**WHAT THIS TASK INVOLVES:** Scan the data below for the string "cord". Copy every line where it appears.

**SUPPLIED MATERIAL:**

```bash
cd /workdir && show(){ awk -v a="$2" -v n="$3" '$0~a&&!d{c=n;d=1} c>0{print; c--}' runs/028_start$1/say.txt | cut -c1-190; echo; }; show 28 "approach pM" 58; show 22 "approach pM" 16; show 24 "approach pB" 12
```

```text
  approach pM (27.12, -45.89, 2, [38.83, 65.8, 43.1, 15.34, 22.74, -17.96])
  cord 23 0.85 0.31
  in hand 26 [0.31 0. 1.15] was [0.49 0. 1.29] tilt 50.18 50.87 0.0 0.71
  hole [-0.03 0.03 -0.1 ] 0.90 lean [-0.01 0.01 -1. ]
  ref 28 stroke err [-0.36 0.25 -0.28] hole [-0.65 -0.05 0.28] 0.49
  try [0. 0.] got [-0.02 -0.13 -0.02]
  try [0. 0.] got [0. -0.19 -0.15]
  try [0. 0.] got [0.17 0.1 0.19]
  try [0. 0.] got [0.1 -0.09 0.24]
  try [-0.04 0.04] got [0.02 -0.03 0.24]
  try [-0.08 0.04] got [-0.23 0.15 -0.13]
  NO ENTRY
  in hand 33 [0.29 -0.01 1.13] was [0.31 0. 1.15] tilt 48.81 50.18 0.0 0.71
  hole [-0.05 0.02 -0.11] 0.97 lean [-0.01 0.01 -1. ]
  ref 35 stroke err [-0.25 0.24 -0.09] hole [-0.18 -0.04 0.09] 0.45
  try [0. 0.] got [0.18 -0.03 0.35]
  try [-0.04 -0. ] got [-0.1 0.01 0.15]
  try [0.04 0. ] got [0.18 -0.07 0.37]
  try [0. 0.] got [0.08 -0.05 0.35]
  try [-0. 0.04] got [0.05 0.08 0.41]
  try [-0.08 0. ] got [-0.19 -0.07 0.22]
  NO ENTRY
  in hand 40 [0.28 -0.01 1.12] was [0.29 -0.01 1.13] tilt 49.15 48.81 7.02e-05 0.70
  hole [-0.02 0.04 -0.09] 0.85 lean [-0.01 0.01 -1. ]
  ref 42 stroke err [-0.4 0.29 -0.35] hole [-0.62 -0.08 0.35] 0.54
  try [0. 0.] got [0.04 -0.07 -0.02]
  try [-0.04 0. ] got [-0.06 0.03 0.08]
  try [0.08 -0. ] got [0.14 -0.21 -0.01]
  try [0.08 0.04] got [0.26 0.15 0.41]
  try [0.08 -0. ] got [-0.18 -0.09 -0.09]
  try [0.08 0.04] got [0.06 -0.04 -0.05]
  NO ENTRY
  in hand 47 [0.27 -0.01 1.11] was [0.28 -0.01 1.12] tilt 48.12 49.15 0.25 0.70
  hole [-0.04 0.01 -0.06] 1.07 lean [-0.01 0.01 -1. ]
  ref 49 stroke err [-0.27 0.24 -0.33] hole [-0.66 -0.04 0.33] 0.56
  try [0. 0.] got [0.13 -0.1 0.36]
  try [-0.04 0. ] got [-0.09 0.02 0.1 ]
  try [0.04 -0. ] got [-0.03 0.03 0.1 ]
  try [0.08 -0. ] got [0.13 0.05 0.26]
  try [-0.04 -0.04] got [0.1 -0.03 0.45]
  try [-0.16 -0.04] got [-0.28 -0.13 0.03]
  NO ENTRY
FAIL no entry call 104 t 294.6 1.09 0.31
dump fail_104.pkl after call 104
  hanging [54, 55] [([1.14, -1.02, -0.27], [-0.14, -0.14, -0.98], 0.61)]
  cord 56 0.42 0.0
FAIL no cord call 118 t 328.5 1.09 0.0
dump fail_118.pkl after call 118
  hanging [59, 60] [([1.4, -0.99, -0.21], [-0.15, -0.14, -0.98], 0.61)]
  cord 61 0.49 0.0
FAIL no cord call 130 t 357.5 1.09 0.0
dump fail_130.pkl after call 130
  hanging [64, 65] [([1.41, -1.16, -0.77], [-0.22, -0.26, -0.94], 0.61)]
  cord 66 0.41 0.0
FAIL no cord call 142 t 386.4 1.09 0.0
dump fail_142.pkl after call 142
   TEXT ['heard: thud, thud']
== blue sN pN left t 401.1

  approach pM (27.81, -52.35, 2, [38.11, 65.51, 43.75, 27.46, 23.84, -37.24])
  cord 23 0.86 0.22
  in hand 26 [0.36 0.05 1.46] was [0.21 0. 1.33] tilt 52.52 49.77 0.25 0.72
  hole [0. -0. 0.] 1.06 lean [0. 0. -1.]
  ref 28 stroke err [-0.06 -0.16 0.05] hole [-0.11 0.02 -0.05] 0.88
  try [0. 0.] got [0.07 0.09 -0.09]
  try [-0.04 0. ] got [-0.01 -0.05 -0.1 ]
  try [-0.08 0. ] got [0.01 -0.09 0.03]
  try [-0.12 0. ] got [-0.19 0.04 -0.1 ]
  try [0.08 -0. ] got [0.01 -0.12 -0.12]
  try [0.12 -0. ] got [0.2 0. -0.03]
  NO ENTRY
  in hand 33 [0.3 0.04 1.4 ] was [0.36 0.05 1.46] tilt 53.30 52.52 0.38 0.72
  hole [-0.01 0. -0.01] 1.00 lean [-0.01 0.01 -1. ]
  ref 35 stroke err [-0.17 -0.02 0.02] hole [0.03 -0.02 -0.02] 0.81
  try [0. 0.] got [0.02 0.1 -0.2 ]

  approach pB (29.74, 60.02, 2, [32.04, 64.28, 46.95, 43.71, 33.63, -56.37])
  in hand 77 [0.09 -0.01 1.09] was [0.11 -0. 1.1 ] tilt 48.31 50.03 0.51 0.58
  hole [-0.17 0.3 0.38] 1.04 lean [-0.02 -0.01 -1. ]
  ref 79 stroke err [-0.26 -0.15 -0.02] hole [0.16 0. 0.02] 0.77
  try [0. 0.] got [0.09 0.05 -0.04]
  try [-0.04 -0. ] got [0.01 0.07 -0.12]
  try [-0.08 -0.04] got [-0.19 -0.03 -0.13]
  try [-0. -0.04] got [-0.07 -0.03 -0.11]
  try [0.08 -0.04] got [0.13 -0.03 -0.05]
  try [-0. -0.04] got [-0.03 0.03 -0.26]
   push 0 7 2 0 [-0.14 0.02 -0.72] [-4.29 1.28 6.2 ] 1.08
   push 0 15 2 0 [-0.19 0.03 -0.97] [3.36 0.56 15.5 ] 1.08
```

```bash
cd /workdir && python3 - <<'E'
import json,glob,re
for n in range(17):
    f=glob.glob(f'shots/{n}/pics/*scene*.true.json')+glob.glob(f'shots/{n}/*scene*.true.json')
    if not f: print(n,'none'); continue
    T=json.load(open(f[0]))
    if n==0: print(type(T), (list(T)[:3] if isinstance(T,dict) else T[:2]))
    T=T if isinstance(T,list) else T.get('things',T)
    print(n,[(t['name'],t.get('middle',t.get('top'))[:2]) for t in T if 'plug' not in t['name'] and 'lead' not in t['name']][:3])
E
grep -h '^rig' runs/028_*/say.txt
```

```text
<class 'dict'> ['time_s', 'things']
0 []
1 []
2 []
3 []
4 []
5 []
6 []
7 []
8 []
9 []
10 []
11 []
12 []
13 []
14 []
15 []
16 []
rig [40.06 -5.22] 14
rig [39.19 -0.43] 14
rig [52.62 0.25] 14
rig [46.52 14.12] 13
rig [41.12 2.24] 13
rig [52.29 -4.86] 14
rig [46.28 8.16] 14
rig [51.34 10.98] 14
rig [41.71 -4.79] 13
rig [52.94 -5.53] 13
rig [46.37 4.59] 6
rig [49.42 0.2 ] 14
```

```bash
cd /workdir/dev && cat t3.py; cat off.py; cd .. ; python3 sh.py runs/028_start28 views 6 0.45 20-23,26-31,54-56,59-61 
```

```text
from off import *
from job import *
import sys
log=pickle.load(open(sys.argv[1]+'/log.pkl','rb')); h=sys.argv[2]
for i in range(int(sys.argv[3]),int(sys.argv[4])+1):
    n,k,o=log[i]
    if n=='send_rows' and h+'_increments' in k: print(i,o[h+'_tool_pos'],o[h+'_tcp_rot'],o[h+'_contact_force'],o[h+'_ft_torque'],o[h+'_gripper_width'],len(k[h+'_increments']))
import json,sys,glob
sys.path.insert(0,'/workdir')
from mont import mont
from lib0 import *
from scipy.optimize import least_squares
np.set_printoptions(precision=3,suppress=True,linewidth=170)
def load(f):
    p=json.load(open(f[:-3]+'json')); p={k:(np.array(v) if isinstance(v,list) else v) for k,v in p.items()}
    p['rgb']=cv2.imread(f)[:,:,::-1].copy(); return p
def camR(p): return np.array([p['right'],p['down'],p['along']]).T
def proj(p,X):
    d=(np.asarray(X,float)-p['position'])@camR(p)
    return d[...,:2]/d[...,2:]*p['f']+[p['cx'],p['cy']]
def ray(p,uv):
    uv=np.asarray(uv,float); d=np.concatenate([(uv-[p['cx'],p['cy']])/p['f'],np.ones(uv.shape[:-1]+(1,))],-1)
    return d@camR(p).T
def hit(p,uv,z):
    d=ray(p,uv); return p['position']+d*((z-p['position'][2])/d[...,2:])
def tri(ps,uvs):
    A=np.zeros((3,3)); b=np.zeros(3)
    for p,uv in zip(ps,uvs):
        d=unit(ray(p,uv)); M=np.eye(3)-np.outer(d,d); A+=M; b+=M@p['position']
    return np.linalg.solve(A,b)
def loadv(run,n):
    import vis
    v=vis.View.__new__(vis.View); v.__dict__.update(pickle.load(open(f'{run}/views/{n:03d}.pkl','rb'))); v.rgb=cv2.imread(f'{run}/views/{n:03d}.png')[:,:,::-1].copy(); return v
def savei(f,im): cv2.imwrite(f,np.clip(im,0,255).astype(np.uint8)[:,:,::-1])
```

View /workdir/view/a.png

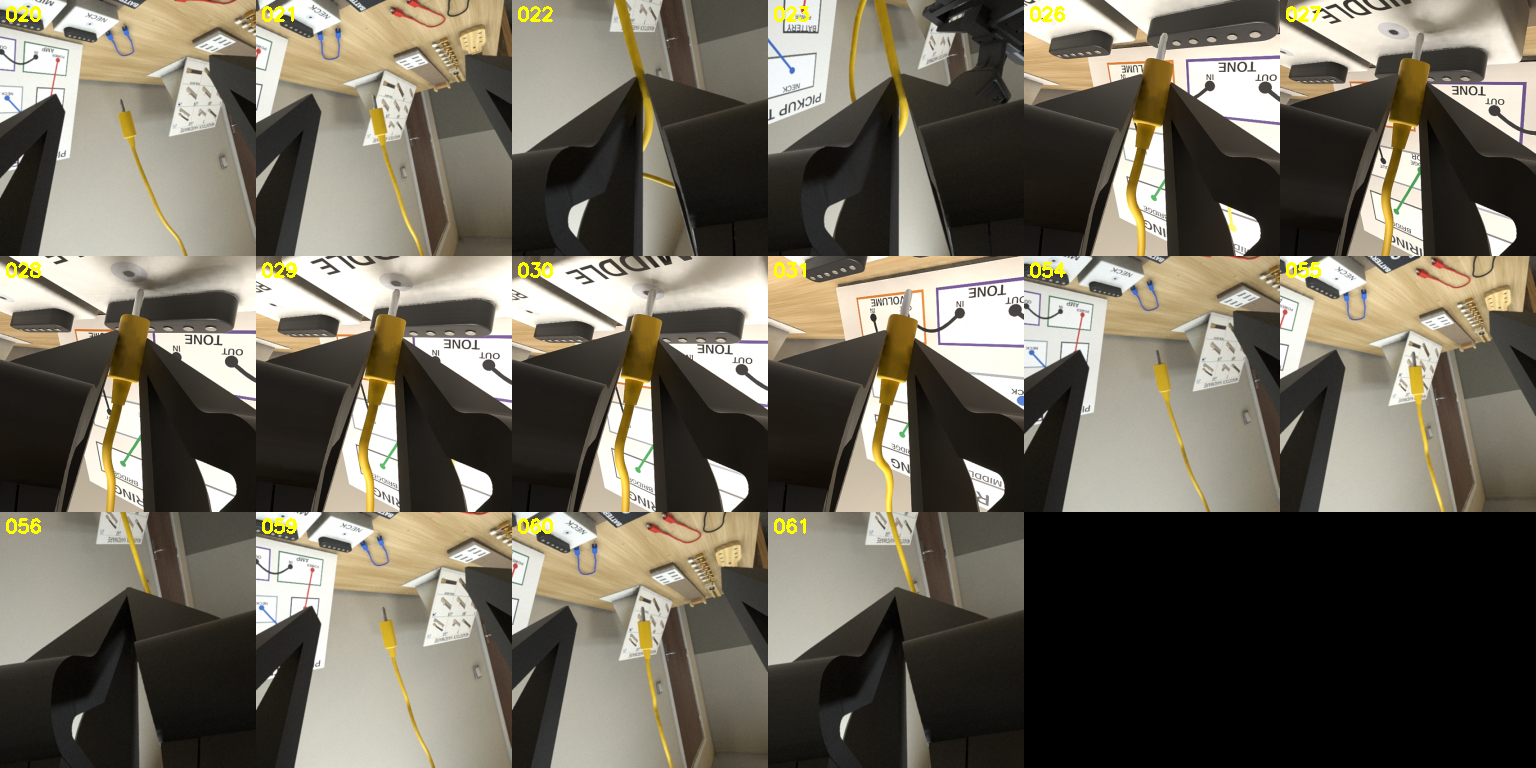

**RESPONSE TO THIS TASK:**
  cord 23 0.85 0.31
  cord 56 0.42 0.0
FAIL no cord call 118 t 328.5 1.09 0.0
  cord 61 0.49 0.0
FAIL no cord call 130 t 357.5 1.09 0.0
  cord 66 0.41 0.0
FAIL no cord call 142 t 386.4 1.09 0.0
  cord 23 0.86 0.22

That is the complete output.